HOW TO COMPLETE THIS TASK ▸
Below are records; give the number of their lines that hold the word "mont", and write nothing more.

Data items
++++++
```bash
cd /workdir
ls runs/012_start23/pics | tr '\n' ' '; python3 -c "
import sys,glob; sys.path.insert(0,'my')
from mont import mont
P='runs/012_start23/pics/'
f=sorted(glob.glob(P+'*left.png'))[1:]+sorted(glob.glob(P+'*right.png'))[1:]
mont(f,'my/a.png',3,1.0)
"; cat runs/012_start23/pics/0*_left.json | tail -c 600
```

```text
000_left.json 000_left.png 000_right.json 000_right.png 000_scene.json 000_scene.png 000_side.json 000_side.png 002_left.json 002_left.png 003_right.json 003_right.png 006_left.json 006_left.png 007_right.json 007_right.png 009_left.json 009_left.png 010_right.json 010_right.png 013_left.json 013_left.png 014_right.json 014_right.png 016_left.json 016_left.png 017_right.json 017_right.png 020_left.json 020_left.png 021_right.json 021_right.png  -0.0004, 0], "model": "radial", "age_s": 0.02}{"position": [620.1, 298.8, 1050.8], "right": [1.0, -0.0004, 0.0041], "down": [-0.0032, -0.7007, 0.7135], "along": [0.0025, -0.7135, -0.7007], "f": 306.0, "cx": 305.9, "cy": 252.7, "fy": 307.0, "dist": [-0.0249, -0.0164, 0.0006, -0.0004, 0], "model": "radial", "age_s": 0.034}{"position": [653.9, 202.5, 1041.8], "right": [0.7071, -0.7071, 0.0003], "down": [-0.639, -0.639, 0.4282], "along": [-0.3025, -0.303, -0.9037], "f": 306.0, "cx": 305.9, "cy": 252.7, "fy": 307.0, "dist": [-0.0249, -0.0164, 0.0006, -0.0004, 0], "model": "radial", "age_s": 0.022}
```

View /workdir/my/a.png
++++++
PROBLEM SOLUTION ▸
2